Yes, I know we can go on and on about how the rich are ripping taxpayers off, but we lose the argument when this kind of thing happens...

EFerrari

(163,986 posts)
13. This kind of thing? You mean, ignorant people trying to humiliate the poor and powerless?
Wed Jun 27, 2012, 03:51 PM
Jun 2012

I hope that doesn't cost us any arguments because it's all over the culture.

CTyankee

(63,932 posts)
23. No, I don't like that at all. Not saying that.
Wed Jun 27, 2012, 04:15 PM
Jun 2012

I'm saying it doesn't make our job easier to defend buying cigarettes with income assistance money. We liberals talk about the plight of the poor and rightfully so, we should. But in the RWingers demented brain, this is ALL the poor do with "taxpayers money" (as if the poor don't pay taxes).

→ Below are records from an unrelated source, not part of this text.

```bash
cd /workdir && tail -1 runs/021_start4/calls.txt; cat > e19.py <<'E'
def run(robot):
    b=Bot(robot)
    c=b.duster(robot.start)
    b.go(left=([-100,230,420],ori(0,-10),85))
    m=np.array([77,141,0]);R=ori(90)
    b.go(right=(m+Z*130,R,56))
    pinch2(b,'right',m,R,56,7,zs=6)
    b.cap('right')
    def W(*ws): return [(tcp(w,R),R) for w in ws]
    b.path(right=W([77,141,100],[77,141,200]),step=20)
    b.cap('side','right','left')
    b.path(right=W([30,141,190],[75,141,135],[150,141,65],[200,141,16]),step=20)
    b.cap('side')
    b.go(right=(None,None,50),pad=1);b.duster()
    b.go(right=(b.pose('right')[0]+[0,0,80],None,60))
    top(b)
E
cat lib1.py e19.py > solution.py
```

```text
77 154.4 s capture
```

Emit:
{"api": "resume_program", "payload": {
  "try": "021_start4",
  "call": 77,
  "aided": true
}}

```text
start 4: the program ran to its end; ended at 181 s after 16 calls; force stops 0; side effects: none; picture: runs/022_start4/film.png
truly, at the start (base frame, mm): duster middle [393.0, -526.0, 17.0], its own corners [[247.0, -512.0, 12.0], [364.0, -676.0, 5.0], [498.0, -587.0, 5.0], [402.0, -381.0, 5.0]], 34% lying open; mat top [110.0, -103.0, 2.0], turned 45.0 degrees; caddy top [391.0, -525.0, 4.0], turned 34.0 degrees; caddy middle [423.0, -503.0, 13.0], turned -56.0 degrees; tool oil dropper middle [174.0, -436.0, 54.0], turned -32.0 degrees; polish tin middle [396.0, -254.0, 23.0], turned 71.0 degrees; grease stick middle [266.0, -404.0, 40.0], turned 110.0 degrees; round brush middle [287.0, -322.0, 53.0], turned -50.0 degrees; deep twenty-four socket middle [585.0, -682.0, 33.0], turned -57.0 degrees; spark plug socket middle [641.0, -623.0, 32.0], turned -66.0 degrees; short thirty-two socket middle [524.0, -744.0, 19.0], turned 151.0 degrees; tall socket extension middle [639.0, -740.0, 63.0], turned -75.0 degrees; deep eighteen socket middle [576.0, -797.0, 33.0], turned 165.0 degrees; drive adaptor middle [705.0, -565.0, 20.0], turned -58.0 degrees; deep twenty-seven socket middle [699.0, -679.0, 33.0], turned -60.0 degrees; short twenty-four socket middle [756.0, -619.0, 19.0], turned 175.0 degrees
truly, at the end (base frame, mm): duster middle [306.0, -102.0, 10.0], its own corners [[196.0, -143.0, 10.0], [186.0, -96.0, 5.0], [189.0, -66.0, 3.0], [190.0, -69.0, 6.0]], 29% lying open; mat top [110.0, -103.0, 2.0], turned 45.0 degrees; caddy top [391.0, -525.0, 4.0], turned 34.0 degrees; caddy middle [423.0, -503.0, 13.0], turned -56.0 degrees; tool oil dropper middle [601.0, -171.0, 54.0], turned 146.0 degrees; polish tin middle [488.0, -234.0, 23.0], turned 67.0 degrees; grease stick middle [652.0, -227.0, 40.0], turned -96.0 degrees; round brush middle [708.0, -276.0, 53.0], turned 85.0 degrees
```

That's all I'm saying here...

EFerrari

(163,986 posts)
25. I just read a quote the other night: "I'm too old to spend my life worrying
Wed Jun 27, 2012, 04:18 PM
Jun 2012

about what stupid people think." -- But for the life of me, can't remember who it was. lol

CTyankee

(63,932 posts)
31. You are right and I think of that. But I just had one of those "conversations" with my auto repair
Wed Jun 27, 2012, 04:27 PM
Jun 2012

person who told me we shouldn't be divisive by accusing the rich for not paying their fair share of taxes. So I came home from having my oil change a little depressed that the needle hasn't moved on these RW talking points. I've been his customer for YEARS and we still get into these arguments...and his grandkids are on the state HUSKY health care program because their parents don't have health insurance.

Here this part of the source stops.